Il ministro della Difesa, chiamato spes­so a fare da pompiere tra il Cavaliere e Fini, ci prova anche stavolta: «A parte il fatto che Gianfranco ha preso subito le distanze dall’articolo di Farefuturo, Sil­vio non ce l’ha con lui. Diciamo che gli attribuisce una sorta di ’responsabilità oggettiva’, come accade alle squadre di calcio che devono rispondere del com­portamento dei tifosi sugli spalti».

Sarà, ma ciò non basta a placare l’ira del premier, pronto a sfidare tutto e tut­ti, facendo campagna elettorale «con le veline a fianco»: «Ho chiesto dei giovani perché non volevo che le liste fossero in­zeppate dai soliti noti, per di più d’età avanzata. Mentre il Pd candida Berlin­guer e Cofferati, alla faccia del rinnova­mento. Ed è spregevole quello che han­no detto sul conto di alcune ragazze. La stessa cosa l’avevano fatta con Mara Car­fagna. E poi...». E poi Franceschini ha ri­conosciuto che verso la ministra «gli uo­mini hanno mostrato tutto il loro razzi­smo inconsapevole, il loro maschili­smo ». Insomma, dirà pure «cose sbaglia­te » ma è «preparata».
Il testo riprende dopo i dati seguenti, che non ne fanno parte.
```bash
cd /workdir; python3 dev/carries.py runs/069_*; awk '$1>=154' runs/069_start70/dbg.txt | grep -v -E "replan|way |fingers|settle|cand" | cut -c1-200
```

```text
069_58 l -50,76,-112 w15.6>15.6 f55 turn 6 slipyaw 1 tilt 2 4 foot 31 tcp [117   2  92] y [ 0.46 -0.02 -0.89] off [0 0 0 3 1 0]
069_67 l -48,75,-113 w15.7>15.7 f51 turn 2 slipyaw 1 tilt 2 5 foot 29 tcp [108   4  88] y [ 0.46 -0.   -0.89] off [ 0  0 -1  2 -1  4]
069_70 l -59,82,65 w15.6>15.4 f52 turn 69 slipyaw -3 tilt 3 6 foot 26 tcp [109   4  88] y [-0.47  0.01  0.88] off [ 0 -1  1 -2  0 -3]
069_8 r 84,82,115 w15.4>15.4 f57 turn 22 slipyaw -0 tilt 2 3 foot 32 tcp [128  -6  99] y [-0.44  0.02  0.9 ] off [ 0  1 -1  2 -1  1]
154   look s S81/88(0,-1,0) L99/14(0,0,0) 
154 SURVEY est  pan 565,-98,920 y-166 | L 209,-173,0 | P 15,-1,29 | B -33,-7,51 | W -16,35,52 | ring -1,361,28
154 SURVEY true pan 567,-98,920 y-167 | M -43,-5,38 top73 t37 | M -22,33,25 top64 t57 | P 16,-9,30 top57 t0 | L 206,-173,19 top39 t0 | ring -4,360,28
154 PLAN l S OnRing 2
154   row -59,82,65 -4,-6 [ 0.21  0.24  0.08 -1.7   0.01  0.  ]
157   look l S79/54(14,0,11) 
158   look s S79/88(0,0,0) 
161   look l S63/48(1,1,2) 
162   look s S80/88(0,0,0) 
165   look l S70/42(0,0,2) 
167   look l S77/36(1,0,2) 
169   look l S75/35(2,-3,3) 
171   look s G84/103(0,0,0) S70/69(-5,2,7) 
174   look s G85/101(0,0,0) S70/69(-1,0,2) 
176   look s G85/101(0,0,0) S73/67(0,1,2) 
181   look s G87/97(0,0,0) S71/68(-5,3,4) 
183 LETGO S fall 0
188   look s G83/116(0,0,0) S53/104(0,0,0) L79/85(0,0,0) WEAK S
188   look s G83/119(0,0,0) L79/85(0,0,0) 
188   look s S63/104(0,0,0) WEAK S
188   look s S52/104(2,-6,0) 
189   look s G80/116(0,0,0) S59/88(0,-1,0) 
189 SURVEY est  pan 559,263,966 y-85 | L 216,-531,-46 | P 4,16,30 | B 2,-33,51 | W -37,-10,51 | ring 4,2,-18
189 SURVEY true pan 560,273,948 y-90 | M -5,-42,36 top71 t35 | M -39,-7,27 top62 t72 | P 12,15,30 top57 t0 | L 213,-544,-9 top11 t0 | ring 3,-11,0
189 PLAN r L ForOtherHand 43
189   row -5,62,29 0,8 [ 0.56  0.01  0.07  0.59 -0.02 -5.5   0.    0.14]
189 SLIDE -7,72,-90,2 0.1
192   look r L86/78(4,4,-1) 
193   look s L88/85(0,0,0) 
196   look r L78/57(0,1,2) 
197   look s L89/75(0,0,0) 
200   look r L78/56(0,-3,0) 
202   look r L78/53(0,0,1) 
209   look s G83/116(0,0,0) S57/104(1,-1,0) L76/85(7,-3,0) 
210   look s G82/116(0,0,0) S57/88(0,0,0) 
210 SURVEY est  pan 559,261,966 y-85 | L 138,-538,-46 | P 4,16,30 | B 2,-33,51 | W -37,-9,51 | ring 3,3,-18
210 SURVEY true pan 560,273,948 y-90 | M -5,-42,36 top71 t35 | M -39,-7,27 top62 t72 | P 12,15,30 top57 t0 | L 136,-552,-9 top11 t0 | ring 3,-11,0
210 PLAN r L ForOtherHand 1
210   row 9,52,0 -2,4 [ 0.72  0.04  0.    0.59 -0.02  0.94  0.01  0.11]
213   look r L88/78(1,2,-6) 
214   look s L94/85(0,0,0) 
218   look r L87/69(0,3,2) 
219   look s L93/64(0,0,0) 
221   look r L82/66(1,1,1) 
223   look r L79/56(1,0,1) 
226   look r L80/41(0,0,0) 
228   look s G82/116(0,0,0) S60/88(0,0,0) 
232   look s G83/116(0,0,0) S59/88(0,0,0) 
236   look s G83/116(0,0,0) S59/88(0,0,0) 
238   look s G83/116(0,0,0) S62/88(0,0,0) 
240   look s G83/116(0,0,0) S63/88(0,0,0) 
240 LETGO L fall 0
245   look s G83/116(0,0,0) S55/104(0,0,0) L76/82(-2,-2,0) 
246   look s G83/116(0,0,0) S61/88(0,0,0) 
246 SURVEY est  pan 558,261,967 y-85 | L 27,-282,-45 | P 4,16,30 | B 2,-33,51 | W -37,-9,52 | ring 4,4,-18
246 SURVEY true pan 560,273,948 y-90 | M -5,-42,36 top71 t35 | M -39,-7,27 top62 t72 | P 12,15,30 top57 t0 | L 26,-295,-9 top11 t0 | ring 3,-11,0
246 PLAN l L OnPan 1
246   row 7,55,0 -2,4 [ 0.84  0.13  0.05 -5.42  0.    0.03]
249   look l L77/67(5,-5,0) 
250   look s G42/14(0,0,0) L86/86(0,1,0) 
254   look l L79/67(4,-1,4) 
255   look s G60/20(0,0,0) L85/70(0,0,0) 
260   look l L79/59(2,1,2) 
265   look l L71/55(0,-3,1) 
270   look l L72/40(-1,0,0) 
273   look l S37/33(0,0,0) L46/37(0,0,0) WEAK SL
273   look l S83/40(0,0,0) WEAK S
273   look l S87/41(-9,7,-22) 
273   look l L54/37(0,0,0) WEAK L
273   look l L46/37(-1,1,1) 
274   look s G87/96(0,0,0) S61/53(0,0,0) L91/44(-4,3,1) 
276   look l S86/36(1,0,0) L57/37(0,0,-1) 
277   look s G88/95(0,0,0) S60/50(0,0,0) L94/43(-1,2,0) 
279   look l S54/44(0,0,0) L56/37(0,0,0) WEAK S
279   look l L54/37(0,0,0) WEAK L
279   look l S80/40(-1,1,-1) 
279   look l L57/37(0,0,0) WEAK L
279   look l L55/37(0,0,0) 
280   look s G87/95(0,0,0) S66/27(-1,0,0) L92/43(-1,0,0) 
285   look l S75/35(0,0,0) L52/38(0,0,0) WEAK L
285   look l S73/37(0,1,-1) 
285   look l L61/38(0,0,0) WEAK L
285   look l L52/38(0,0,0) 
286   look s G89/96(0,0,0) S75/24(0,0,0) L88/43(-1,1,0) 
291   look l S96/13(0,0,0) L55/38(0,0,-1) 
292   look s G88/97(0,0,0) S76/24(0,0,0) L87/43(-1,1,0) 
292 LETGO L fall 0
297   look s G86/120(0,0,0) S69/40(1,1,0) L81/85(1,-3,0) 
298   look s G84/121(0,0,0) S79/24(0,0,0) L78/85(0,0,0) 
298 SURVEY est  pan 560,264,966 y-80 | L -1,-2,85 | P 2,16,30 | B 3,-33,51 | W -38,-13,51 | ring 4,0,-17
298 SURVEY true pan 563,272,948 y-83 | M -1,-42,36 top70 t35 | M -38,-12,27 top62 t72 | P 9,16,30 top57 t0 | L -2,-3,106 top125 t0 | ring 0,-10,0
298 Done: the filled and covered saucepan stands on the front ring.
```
Non erano tuttavia solo le «veline in lista» il motivo del dissidio tra Berlusco­ni e sua moglie, e se la «dynasty all’italia­na » è diventata un affare di Stato, è pro­prio il leader del Pd che l’ha spiegato nel­l’intervista alla Stampa, quando ha getta­to lì che «dopo Silvio ci sarà Pier Silvio». Non era una battuta, c’era dietro un ra­gionamento sul sistema presidenziale ca­ro al Cavaliere, e che riproduce il model­lo statunitense, dove da decenni le gran­di famiglie si contendono la Casa Bianca: dai Kennedy, ai Bush, ai Clinton.

Ecco perché ieri non si parlava d’altro in Parlamento, nonostante la crisi, l’Abruzzo. E soprattutto il sì del Cavalie­re al referendum. Una mossa dirompen­te. Perché è vero che il 21 giugno difficil­mente la consultazione otterrà il quo­rum, ma ci sono alcune variabili che ven­gono calcolate nel Pdl: insieme al 12% de­gli italiani che andrebbe a votare per i ballottaggi, c’è un 15% di cittadini legati al referendum. Se poi a sostenerlo ci fos­sero Berlusconi, Fini e Franceschini...

Di qui alle Europee il premier non di­rà altro sull’argomento, attenderà il risul­tato delle urne. E se davvero superasse il 45%, allora potrebbe anche decidere di dare un ulteriore segnale sul referen­dum. «E se passasse - come dice Cic­chitto - sarebbe con quella legge che si andrebbe a votare». Magari in anticipo.